И когда тебя спрашивают, есть ли у тебя парень, ты не юлишь, не пытаешься уйти от ответа, не стараешься набрать себе побольше очков в глазах другого, заявив, что ты холост и перспективный жених. Нет. Ты честно говоришь все, как есть. Если другой не станет с тобой трахаться, потому что у тебя есть парень – значит, тебе это и не нужно.
Это взрослая позиция. Это требует ответственного отношения к тому, с кем ты живешь: уважение, ответственность. Но так и поступают люди. Взрослые. Не подростки, которые что-то испортят и ждут, что родители разрулят, а взрослые люди.
Это тяжело. Но так и жизнь кончается не завтра.
Все это время я слушаю и смотрю в окно.
– Слушай, а что это за здания? Почему там так темно?
Я тихо спрашиваю хозяина квартиры, который стоит рядом.
– Это новостройки с квартирами по двадцать миллионов. Там живут узбеки.
– Богатые узбеки?
– Нет. Гастарбайтеры.
Он видит недоумение в моих глазах.
– Я сколько тут живу, там все время идет ремонт. И ремонтные бригады просто переходят с этажа на этаж, и, кажется, есть специальная квартира, в которой они ночуют. Один раз я, кажется, видел хозяев. Пришла девушка с мужиком. Они походили, посмотрели, подвигали гардины, посидели на диванах и ушли. И на следующий день узбеки начали выносить мебель и сдирать обои, потому что снова начали ремонт.
– То есть это жилые дома, в центре Москвы, которые стоят пустые, в которых никто не живет?
– Ну вроде того. Да.
Я представляю себе историю, роман, в котором герой проникает в такой дом, представляется хозяином, устраивается и живет. Устраивает приемы, принимает гостей. Заводит знакомства. Такая основа для «Талантливого мистера Рипли» по-русски.
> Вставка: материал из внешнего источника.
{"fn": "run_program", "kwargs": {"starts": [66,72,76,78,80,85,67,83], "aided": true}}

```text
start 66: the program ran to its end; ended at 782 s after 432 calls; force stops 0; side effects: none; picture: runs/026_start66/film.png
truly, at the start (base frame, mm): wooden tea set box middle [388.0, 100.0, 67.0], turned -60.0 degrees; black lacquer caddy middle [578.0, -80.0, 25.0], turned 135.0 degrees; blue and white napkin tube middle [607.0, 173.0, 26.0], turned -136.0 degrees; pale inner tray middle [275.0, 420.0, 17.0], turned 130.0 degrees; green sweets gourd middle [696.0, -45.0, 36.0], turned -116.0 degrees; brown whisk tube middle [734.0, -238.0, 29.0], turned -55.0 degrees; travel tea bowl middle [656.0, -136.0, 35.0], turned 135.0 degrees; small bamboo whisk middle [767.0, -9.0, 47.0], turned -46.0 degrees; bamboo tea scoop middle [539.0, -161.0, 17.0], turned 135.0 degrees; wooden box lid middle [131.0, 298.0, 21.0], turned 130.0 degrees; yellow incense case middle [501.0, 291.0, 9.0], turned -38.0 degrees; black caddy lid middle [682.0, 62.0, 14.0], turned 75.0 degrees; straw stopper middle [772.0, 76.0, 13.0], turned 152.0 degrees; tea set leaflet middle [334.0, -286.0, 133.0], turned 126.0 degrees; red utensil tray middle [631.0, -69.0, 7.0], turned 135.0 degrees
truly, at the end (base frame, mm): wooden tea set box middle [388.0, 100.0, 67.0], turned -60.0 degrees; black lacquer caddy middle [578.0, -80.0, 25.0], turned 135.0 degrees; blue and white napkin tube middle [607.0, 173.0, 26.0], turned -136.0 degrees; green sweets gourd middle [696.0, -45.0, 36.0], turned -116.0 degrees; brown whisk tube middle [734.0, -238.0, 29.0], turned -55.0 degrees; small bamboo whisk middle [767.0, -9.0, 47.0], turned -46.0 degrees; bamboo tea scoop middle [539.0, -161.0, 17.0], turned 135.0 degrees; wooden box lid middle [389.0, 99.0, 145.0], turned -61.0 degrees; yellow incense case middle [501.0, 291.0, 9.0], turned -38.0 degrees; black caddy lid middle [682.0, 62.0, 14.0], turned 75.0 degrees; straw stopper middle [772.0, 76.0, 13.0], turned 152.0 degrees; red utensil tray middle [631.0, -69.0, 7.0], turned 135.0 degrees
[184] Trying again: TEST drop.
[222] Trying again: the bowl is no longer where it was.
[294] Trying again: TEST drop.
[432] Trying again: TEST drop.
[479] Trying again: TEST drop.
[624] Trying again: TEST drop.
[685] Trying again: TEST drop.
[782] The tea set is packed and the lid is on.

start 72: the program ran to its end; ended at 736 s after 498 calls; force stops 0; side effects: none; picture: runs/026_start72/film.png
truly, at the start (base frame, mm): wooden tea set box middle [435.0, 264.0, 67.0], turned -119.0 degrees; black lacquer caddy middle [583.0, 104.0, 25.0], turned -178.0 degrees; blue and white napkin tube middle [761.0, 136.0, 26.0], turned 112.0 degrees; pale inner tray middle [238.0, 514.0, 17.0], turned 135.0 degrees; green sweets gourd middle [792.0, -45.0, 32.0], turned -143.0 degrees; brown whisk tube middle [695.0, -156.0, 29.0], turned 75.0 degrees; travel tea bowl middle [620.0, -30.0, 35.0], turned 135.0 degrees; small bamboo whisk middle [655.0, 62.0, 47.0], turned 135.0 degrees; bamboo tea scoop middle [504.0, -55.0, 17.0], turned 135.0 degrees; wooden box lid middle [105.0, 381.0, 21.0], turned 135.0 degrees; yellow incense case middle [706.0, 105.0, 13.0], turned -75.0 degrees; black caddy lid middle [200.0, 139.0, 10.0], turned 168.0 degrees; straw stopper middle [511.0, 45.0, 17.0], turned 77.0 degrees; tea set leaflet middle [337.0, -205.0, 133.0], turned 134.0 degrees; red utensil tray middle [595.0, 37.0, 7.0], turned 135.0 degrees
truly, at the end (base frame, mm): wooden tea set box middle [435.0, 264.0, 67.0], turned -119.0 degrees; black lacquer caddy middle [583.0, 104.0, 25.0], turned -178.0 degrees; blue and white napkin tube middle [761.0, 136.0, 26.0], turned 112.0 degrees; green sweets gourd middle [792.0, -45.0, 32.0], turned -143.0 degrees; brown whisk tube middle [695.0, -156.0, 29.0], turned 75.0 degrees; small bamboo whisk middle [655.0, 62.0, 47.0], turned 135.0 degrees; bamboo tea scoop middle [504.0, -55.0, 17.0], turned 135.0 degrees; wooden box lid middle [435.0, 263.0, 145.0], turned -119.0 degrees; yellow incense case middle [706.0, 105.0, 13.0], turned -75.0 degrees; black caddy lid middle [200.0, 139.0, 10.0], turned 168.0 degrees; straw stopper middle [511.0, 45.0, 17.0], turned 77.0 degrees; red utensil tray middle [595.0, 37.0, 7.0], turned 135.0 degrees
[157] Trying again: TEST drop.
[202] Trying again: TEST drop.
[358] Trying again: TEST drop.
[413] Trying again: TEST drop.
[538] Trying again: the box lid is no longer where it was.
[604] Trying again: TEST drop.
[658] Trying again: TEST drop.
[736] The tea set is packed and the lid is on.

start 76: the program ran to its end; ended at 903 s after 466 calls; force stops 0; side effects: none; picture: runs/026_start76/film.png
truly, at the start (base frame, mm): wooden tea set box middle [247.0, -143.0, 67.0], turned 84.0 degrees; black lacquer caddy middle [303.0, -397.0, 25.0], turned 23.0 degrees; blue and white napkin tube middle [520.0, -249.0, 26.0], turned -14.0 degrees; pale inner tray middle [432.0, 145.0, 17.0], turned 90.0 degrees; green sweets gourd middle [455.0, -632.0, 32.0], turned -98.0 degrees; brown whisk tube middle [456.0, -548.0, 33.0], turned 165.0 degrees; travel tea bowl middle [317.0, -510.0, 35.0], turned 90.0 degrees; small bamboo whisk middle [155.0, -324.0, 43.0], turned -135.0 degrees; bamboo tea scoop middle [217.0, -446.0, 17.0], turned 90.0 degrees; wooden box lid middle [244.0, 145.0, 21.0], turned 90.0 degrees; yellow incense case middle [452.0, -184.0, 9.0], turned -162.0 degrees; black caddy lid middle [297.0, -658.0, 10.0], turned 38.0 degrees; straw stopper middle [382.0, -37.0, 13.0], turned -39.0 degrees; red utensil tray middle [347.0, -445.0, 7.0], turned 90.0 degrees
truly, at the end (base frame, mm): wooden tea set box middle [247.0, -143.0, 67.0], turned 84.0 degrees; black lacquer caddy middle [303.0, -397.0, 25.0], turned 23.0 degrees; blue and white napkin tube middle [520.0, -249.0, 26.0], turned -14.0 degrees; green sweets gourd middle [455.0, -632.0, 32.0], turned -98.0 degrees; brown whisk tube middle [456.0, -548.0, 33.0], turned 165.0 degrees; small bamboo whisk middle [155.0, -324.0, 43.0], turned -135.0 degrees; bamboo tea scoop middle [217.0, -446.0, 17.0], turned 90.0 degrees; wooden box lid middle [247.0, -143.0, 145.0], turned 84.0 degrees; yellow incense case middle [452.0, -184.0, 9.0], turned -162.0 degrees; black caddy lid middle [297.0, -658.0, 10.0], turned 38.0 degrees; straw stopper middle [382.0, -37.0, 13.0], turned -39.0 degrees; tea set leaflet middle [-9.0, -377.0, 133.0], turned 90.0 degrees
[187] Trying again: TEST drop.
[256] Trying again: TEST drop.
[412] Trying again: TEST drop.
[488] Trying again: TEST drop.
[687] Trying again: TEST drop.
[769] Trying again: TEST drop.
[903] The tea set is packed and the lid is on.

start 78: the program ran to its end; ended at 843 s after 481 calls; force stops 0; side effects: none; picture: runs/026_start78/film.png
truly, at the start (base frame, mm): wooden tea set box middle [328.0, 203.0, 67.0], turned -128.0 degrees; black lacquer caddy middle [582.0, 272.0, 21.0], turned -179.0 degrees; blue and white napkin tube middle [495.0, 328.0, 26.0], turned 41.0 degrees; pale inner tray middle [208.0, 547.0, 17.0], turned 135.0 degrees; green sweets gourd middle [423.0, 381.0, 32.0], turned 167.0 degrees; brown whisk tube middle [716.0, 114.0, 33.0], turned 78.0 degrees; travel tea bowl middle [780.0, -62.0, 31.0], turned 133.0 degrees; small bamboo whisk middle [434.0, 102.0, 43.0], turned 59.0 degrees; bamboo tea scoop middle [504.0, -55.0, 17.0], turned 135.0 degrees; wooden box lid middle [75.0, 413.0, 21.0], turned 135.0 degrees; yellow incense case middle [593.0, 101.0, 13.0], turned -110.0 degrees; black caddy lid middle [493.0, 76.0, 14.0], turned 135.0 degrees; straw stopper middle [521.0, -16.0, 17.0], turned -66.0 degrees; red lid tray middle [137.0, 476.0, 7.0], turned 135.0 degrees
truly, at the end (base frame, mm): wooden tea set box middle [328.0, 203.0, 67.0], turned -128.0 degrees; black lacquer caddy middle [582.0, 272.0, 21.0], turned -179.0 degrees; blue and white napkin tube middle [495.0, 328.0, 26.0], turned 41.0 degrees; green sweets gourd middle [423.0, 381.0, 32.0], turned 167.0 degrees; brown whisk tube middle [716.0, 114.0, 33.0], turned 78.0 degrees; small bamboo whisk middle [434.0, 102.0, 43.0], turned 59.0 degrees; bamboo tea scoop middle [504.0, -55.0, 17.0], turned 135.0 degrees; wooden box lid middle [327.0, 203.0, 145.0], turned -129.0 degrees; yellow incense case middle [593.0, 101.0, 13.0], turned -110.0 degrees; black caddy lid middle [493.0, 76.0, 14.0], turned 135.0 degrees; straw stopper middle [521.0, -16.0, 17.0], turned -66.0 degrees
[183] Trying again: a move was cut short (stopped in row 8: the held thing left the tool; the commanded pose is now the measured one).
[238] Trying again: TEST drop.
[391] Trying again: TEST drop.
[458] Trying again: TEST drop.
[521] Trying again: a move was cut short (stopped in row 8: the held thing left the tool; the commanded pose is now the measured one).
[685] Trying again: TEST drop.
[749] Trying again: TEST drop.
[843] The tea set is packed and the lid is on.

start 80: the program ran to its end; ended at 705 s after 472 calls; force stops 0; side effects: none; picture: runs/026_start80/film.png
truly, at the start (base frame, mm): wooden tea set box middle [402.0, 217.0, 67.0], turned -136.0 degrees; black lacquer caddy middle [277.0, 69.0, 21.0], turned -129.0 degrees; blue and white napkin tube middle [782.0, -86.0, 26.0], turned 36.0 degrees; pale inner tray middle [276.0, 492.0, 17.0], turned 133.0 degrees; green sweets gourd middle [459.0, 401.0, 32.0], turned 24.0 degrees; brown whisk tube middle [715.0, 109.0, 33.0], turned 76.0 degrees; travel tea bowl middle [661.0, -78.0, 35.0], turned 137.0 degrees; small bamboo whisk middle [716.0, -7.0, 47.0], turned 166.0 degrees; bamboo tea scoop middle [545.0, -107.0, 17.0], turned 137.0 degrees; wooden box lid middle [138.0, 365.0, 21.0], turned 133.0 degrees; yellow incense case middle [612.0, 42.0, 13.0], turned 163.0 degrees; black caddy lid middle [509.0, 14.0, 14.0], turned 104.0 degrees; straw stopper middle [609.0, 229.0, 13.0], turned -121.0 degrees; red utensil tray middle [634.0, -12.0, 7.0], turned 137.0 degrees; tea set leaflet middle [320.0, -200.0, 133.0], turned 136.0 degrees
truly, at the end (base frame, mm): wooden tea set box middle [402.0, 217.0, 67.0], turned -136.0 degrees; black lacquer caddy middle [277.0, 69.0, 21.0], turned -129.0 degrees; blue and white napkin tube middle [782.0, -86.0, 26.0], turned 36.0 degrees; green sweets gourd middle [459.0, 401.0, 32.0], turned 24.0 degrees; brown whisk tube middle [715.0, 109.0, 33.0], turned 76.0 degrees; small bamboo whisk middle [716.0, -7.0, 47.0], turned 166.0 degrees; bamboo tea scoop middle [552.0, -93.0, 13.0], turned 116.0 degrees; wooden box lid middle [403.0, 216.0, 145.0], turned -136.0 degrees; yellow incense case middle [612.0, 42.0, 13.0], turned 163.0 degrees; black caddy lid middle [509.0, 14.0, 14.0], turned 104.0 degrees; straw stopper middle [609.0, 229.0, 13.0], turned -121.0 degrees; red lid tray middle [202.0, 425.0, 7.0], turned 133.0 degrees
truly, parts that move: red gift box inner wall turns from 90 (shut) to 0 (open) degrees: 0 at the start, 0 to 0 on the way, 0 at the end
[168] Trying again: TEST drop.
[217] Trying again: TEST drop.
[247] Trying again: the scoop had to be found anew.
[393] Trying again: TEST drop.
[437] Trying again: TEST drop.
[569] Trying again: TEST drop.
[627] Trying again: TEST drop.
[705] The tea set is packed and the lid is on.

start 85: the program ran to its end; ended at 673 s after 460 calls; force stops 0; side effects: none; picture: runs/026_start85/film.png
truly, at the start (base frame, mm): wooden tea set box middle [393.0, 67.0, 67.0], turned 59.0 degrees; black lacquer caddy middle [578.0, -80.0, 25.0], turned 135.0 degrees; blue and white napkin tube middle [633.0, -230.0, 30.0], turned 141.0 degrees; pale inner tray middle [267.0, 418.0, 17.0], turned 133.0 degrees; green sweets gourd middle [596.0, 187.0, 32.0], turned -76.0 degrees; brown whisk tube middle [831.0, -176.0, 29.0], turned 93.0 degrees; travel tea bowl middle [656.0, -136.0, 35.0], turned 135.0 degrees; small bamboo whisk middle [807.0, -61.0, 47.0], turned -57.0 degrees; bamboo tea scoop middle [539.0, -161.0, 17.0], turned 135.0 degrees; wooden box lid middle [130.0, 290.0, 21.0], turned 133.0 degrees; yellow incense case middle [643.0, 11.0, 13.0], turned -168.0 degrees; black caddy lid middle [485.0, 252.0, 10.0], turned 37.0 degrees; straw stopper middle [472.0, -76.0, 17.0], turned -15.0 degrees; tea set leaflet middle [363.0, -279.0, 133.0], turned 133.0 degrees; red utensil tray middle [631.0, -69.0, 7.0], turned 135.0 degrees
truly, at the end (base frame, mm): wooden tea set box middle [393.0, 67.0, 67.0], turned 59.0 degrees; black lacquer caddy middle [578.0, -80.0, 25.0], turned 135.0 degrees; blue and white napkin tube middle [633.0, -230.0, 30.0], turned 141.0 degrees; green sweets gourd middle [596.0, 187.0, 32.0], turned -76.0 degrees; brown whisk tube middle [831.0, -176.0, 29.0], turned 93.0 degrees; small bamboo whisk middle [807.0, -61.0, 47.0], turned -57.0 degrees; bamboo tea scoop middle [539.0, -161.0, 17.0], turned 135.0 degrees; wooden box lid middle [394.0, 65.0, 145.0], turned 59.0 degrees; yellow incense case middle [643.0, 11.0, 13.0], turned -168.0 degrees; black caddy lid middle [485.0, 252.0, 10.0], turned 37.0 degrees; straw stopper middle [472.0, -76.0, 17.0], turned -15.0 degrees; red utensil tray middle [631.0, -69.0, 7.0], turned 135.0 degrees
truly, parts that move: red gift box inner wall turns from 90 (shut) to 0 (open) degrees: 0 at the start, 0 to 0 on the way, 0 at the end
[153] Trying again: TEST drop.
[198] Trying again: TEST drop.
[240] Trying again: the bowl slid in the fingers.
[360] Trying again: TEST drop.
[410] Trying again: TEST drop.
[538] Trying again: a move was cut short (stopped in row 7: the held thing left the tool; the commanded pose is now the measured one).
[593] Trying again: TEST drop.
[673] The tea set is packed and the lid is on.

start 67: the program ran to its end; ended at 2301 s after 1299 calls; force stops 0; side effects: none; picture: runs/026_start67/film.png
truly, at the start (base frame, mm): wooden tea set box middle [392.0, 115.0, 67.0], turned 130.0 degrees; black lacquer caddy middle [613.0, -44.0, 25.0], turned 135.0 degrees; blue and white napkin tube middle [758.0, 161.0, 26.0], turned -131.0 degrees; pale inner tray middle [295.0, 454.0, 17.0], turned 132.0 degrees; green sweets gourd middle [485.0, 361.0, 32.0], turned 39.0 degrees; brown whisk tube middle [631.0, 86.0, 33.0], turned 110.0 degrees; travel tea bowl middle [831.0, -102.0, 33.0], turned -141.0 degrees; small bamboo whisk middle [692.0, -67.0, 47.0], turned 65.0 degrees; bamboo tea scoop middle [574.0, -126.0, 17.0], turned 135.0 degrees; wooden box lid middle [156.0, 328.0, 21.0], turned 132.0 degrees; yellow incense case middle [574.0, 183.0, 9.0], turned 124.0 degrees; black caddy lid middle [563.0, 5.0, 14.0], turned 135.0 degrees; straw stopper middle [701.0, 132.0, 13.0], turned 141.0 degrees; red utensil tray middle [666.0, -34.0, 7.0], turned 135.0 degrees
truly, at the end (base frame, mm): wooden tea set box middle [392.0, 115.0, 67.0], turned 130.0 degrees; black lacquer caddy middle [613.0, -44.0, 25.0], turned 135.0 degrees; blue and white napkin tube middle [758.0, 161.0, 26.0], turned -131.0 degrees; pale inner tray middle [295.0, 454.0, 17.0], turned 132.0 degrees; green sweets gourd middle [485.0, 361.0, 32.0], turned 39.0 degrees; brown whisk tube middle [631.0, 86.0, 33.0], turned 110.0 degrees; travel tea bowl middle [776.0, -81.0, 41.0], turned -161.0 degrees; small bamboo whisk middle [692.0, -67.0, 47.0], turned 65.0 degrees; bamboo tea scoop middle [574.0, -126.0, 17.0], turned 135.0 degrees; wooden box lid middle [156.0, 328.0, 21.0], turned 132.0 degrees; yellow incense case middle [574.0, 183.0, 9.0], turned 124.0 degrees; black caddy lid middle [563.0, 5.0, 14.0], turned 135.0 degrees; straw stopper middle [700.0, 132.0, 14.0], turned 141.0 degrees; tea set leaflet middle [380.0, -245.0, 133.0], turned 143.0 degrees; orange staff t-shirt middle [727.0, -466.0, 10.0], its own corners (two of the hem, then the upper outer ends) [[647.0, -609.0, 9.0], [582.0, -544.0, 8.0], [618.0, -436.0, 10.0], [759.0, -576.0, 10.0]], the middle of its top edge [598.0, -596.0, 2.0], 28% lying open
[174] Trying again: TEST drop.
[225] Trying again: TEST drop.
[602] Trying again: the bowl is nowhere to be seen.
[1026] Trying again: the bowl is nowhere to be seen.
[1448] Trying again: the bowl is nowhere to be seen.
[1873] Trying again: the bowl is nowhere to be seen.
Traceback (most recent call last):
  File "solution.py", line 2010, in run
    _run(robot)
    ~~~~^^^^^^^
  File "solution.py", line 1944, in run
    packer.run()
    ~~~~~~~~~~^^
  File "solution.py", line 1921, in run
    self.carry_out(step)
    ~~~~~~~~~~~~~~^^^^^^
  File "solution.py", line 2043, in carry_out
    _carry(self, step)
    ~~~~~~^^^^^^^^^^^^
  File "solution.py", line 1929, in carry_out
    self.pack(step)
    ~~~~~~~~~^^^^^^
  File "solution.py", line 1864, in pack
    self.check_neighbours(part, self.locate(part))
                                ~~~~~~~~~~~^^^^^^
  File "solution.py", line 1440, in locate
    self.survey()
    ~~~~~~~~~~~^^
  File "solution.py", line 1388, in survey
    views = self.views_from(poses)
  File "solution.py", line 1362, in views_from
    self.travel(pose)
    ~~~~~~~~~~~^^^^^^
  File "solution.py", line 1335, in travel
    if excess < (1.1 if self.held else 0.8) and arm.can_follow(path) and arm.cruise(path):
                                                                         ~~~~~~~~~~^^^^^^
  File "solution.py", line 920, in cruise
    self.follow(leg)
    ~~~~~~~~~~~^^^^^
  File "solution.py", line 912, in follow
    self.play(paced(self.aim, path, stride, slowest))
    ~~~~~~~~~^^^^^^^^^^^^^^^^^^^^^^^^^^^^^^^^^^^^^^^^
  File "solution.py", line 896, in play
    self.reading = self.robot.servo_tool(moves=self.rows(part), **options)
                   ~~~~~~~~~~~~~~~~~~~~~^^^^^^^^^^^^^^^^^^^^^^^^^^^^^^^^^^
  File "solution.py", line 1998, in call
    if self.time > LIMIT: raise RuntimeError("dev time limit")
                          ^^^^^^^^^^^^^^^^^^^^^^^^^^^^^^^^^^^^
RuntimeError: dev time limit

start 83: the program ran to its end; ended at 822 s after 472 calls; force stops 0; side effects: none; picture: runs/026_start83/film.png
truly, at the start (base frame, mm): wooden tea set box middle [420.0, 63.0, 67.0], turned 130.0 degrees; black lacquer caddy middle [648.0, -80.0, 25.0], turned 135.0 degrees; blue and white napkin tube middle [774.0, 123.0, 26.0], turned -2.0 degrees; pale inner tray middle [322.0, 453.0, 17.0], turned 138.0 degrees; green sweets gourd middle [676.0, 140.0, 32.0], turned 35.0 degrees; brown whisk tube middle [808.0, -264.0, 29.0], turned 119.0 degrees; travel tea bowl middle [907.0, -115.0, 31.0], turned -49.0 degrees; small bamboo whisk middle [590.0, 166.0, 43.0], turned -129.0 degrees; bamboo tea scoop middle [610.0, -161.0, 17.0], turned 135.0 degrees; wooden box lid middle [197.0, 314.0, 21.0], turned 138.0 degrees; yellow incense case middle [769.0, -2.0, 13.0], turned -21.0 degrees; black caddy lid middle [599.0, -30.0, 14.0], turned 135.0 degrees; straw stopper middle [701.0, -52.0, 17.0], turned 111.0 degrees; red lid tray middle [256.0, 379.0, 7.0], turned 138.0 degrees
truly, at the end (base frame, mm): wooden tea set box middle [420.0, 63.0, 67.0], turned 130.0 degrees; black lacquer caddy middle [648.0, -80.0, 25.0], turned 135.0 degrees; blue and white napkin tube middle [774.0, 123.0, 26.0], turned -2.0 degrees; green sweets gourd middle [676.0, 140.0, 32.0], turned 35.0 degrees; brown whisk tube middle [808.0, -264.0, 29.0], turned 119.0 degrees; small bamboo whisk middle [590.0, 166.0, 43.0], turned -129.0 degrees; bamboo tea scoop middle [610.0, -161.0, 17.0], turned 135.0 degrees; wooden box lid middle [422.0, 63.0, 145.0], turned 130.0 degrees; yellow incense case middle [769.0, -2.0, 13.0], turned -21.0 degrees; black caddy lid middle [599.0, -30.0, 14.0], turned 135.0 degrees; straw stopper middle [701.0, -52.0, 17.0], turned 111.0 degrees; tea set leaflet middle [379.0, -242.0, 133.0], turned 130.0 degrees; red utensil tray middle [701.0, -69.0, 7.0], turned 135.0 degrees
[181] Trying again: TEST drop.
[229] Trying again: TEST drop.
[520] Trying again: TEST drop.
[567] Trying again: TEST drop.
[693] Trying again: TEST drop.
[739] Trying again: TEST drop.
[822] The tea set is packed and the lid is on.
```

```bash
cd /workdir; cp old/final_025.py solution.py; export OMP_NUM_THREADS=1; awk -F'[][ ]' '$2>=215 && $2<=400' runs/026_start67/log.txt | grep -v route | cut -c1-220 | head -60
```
– У Сенеки в «Нравственных письмах» есть мысль о том, что бедность – это не когда чего-то нет, а когда большой список того, что надо, – говорит другой. У него невероятно длинные, накачанные ноги, белые трусы Calvin Klein, в которых уложен неплохой член, и татуировка на широкой твердой груди – какой-то наивный рисунок, похожий на панно из Сьерра-де-Сан-Франсиско.
– К чему это?
– Я просто думаю, что отношения между людьми очень часто строятся на принципах экономики. Мы всегда рассматриваем их с точки зрения инвестиций и дохода. Но экономика всегда асимметрична. Или скажем так: она не работает так, что ты что-то дал и тут же получил что-то взамен. Это как семечка – сажаешь, поливаешь, ухаживаешь и потом, если ты был достаточно успешен, – получаешь урожай. В этой отложенности и есть смысл.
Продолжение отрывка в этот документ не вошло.